En la Homilía, Bergoglio recordó que en las escrituras "se nos recuerda que el Señor sostiene a los forasteros, así como a las viudas y a los huérfanos del pueblo".
"Los forasteros, las viudas y los huérfanos son los que carecen de derechos, los excluidos, los marginados, por quienes el Señor muestra una particular solicitud. Por esta razón, Dios les pide a los israelitas que les
presten una especial atención", añadió.
Homilía del Papa
En el Salmo Responsorial se nos recuerda que el Señor sostiene a los forasteros, así como a las viudas y a los huérfanos del pueblo. El salmista menciona de forma explícita aquellas categorías que son especialmente vulnerables, a menudo olvidadas y expuestas a abusos. Los forasteros, las viudas y los huérfanos son los que carecen de derechos, los excluidos, los marginados, por quienes el Señor muestra una particular solicitud. Por esta razón, Dios les pide a los israelitas que les presten una especial atención.

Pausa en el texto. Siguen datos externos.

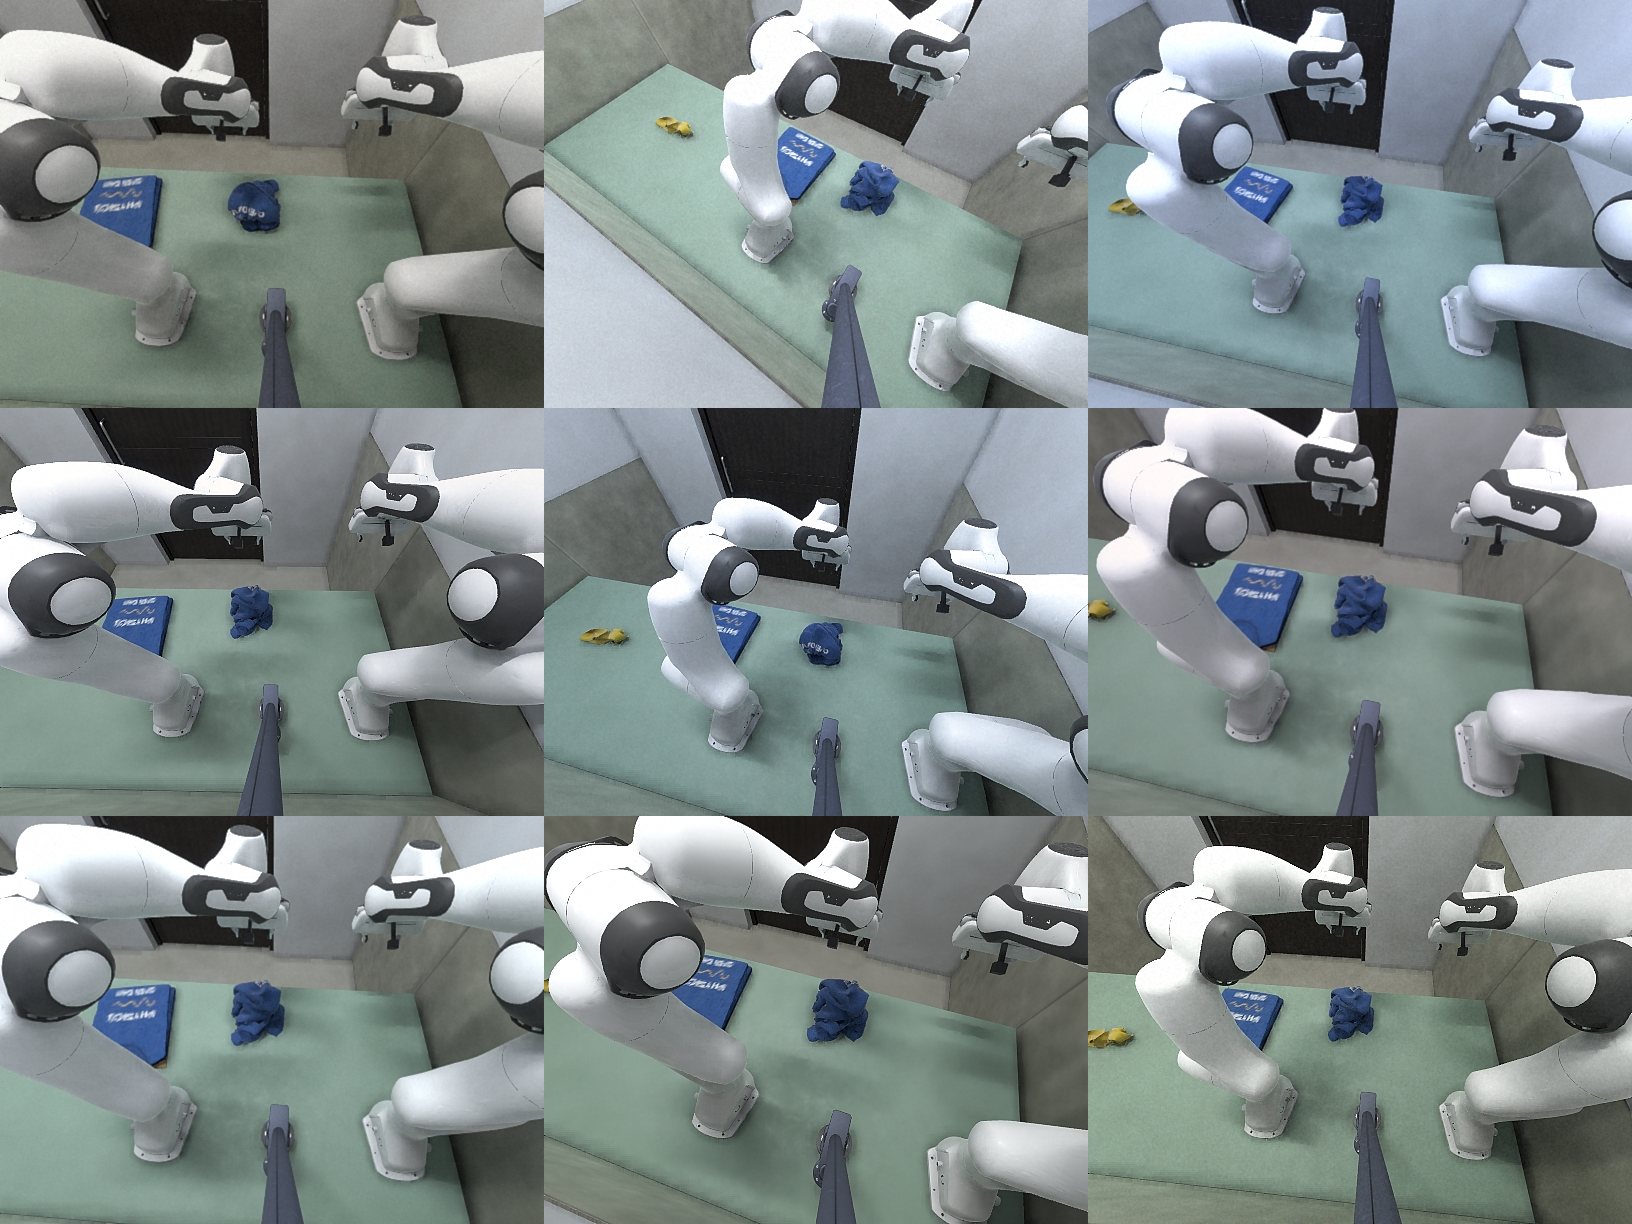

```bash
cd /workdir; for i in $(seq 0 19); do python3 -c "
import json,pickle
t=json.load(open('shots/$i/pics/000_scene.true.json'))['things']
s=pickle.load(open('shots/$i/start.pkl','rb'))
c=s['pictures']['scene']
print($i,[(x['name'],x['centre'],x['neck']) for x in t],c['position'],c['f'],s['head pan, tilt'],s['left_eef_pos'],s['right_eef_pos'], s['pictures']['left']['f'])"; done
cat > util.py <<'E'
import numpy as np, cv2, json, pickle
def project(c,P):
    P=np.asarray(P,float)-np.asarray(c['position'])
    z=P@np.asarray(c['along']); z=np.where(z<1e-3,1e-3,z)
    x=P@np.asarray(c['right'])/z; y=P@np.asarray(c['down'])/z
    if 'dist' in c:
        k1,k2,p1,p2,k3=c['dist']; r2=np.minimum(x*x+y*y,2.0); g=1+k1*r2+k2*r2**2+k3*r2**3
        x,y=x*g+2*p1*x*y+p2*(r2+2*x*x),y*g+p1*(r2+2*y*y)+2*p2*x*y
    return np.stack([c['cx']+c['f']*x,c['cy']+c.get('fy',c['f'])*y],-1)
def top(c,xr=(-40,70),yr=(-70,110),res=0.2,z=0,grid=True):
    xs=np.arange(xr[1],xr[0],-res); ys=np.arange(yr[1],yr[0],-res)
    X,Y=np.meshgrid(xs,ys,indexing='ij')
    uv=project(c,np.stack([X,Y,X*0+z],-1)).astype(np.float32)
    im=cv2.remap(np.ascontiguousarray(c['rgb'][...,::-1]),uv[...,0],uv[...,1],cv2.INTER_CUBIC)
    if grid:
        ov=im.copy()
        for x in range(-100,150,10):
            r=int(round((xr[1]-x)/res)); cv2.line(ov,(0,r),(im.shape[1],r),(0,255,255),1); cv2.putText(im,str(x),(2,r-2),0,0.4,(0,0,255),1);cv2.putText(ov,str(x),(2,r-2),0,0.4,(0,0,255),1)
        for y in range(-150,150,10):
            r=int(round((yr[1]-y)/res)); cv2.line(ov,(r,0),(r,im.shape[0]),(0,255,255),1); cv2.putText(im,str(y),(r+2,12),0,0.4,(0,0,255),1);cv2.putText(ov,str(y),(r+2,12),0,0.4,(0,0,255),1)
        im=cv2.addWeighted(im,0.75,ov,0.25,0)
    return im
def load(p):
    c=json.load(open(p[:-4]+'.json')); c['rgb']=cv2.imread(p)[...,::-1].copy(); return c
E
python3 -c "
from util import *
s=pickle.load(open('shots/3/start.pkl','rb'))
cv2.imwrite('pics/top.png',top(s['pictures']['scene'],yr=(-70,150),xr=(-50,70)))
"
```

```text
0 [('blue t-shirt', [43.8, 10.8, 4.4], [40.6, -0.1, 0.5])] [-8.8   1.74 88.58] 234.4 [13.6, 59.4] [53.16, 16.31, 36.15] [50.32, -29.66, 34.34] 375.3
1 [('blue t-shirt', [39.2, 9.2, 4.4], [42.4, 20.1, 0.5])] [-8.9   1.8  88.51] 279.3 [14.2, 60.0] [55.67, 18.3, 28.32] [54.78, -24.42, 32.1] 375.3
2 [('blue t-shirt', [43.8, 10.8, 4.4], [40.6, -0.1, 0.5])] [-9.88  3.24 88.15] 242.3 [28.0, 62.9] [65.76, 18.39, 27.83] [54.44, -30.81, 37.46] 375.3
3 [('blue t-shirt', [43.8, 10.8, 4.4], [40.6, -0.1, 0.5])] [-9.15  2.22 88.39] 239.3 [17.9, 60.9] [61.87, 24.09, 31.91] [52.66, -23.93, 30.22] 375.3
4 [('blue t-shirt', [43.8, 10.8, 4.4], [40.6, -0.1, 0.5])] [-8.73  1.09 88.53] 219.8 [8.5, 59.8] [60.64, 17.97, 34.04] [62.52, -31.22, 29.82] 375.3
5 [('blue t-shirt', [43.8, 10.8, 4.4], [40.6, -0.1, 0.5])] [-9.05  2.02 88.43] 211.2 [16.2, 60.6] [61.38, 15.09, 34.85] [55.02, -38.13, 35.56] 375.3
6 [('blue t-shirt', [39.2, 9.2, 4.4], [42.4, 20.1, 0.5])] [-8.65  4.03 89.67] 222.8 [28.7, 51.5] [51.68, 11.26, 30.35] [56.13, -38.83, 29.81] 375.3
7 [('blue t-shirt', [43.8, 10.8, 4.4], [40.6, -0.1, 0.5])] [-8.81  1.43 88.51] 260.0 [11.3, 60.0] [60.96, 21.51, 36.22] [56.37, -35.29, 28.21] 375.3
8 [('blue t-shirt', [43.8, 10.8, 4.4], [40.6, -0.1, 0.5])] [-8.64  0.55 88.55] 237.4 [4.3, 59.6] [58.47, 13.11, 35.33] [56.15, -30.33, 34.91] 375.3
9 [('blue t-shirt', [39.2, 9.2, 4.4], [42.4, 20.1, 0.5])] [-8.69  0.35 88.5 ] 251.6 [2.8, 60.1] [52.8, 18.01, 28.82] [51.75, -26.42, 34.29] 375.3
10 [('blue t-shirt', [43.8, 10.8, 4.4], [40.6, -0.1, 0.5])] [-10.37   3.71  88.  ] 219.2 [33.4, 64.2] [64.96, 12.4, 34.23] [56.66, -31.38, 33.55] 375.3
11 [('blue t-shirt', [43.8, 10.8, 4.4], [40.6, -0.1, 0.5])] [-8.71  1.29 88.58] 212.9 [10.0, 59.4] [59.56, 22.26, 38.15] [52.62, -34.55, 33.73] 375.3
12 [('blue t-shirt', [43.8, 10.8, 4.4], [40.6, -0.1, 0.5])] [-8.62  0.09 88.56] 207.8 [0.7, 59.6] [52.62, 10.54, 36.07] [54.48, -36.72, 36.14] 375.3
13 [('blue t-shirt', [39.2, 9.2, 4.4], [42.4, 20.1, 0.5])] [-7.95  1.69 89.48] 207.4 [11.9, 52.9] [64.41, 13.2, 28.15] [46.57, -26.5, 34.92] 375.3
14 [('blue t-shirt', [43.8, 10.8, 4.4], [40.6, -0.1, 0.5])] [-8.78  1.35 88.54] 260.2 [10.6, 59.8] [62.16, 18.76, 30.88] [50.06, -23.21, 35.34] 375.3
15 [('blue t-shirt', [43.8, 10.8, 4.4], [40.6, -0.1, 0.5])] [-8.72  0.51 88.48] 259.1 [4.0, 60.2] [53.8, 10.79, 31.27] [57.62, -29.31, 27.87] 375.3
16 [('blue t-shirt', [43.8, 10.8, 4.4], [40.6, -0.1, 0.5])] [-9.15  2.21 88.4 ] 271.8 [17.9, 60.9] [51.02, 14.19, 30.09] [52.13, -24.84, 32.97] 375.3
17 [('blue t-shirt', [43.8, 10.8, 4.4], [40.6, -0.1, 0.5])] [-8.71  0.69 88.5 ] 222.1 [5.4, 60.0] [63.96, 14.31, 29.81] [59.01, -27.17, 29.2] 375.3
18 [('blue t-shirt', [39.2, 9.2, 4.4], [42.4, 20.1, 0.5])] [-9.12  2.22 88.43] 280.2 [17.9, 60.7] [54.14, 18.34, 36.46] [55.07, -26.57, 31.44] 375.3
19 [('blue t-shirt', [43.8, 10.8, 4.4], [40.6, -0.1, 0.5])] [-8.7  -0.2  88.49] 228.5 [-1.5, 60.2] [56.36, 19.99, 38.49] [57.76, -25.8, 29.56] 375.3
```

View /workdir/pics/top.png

En el libro del Éxodo, el Señor advierte al pueblo de no maltratar de ningún modo a las viudas y a los huérfanos, porque Él escucha su clamor (cf. 22,23). La misma admonición se repite dos veces en el Deuteronomio (cf. 24,17; 27,19), incluyendo a los extranjeros entre las categorías protegidas. La razón de esta advertencia se explica claramente en el mismo libro: el Dios de Israel es Aquel que «hace justicia al huérfano y a la viuda, y que ama al emigrante, dándole pan y vestido» (10,18). Esta preocupación amorosa por los menos favorecidos se presenta como un rasgo distintivo del Dios de Israel, y también se le requiere, como un deber moral, a todos los que quieran pertenecer a su pueblo.
Por eso debemos prestar especial atención a los forasteros, como también a las viudas, a los huérfanos y a todos los que son descartados en nuestros días. En el Mensaje para esta 105 Jornada Mundial del Migrante y del Refugiado, el lema se repite como un estribillo: “No se trata sólo de migrantes”. Y es verdad: no se trata sólo de forasteros, se trata de todos los habitantes de las periferias existenciales que, junto con los migrantes y los refugiados, son víctimas de la cultura del descarte. El Señor nos pide que pongamos en práctica la caridad hacia ellos; nos pide que restauremos su humanidad, a la vez que la nuestra, sin excluir a nadie, sin dejar a nadie afuera.
Pero, junto con el ejercicio de la caridad, el Señor nos pide que reflexionemos sobre las injusticias que generan exclusión, en particular sobre los privilegios de unos pocos, que perjudican a muchos otros cuando perduran. «El mundo actual es cada día más elitista y cruel con los excluidos. Los países en vías de desarrollo siguen agotando sus mejores recursos naturales y humanos en beneficio de unos pocos mercados privilegiados. Las guerras afectan sólo a algunas regiones del mundo; sin embargo, la fabricación de armas y su venta se lleva a cabo en otras regiones, que luego no quieren hacerse cargo de los refugiados que dichos conflictos generan. Quienes padecen las consecuencias son siempre los pequeños, los pobres, los más vulnerables, a quienes se les impide sentarse a la mesa y se les deja sólo las “migajas” del banquete» (Mensaje para la 105 Jornada Mundial del Migrante y del Refugiado).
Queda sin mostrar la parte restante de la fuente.